Mam duży problem z moją narzeczoną, liczę na jakieś obiektywne rady bo już nie wiem czy przypadkiem ja nie jestem pie***nięty.
Moja narzeczona zmieniła pracę 3 miesiące temu, którą ja jej znalazłem.
W owej pracy pracuje większość mężczyzn z którymi zaczęła się kolegować.
Od 3 miesięcy nie słyszę nic innego tylko o kolegach z pracy. Było przez to kilka kłótni, ale ucichło.
Na początku poszła na piwo integracyjne z kolegami - nie miałem nic przeciwko.
Potem zaczęła mi mówić że koledzy kupują jej słodycze często - dziwne ale przemilczałem.

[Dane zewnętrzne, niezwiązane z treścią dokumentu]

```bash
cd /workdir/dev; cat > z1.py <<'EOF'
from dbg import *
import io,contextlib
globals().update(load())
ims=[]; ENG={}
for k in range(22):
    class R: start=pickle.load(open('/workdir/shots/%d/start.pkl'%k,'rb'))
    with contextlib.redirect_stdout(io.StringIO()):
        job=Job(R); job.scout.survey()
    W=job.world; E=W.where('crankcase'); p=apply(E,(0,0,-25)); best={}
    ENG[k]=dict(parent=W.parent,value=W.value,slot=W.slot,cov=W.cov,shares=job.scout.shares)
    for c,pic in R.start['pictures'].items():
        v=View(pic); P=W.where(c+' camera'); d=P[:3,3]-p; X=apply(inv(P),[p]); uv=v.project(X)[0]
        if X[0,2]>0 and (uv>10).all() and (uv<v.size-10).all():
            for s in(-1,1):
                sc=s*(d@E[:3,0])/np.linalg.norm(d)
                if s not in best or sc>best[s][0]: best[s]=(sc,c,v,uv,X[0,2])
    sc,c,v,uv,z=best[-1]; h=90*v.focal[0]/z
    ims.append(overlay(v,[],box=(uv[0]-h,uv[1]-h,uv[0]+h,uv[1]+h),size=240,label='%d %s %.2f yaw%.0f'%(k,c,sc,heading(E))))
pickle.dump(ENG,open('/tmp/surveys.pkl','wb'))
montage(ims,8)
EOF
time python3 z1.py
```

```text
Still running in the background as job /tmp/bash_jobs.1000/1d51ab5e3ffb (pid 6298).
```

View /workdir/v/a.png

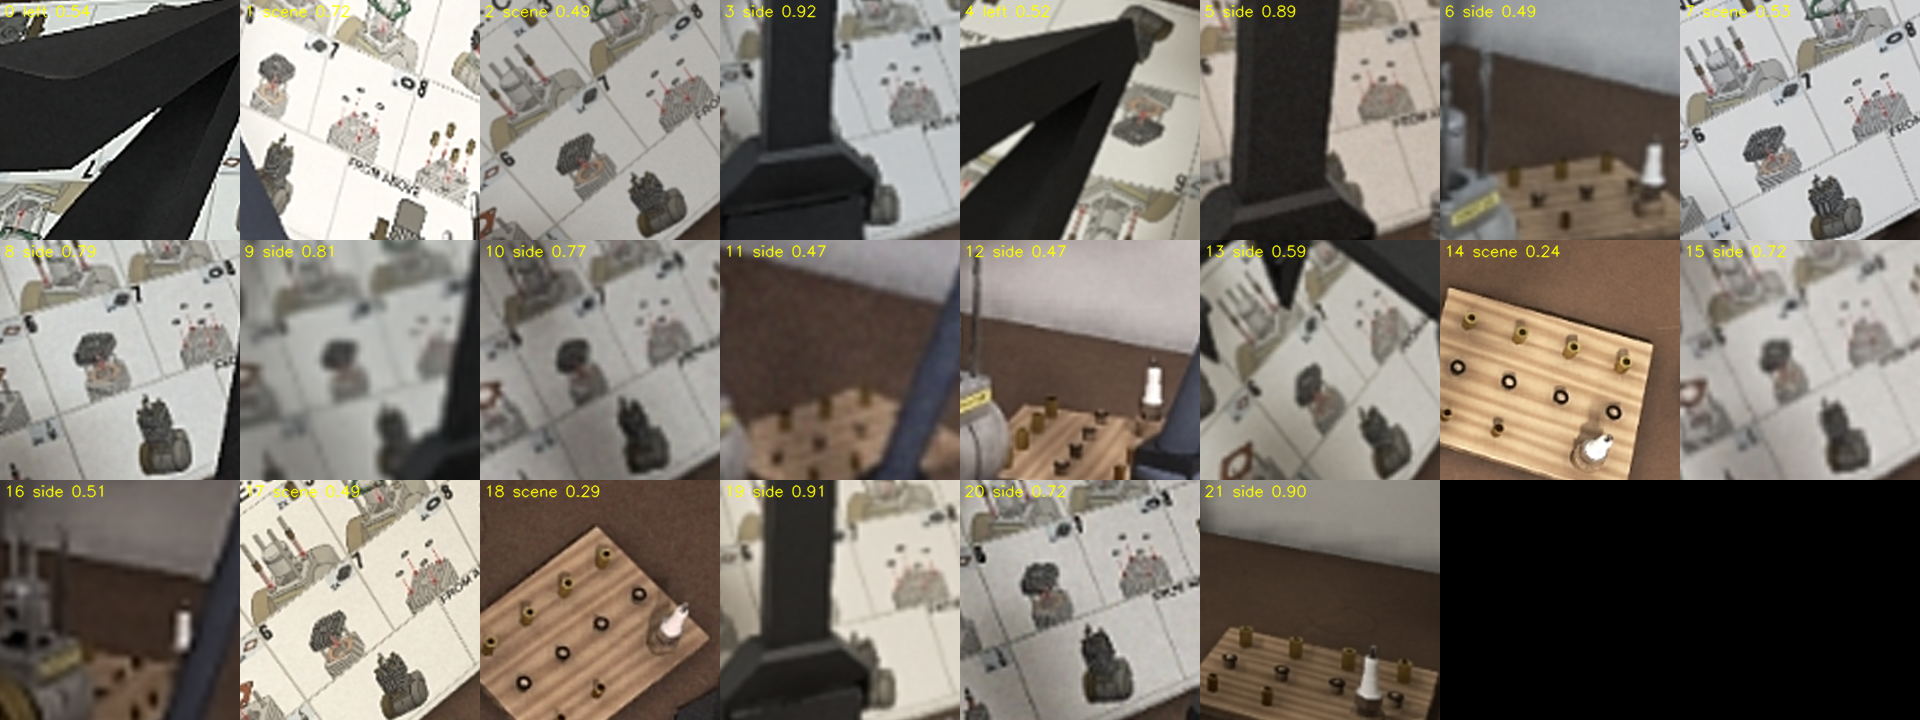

Dalej, koledzy wyciągają ją ciągle na jakieś wspólne burgery - tutaj się już nie zgodziłem bo jednak to tylko koledzy z pracy więc WTF
Wybraliśmy się ostatnio na randkę, pierwszą od dawna, gdyż zbieramy na wesele. Kto zawitał w knajpie? Koledzy! Mówi że nie wiedziała że tam przyjadą ale nie wiem. Pokłóciliśmy się i cisza.
Ostatnio wymyśliła posiadówkę w domu. Powiedziałem, spoko. Zaprosimy znajomych.
Dzisiaj mi powiedziała że chce zaprosić dwóch kolegów w pracy i nikogo więcej - no i tu już miarka się przebrała co doprowadziło do dużej kłótni.
Koledzy oczywiście są samotni ale to już nawet o zazdrość nie chodzi chociaż wiem na milion procent że walą pamięciówki.
Myślicie że to moja paranoja?
______________________________
Get Rich Or Die Tryin
Proponowałbym - profilaktycznie - strzelić laskę w pysk, z liścia,co by śladów nie było, w ryj, może otrzeźwieje. Druga opcja to uderzyć do kolesi, ale to zależy - czy ćwiczą kulturystykę, czy może są chudymi leszczami (bardziej prawdopodobne). Jeżeli opcja pierwsza, to radzę zaopatrzyć się ze porządną pałkę do bejsbolu, druga nie wymaga żadnych specjalistycznych narzędzi, chyba że również jesteś chudym leszczem.
Generalnie musisz jej pokazać kto tu rządzi, a jak ma jakieś bunty to olej svke.
Olej svke.
Ale przed olaniem pokaż że ty nie byłeś pierwszy lepszy i nie dasz sobie w kasze dmuchać.
Załóż jej gilotyne a kolegów ograj w mortal kombat.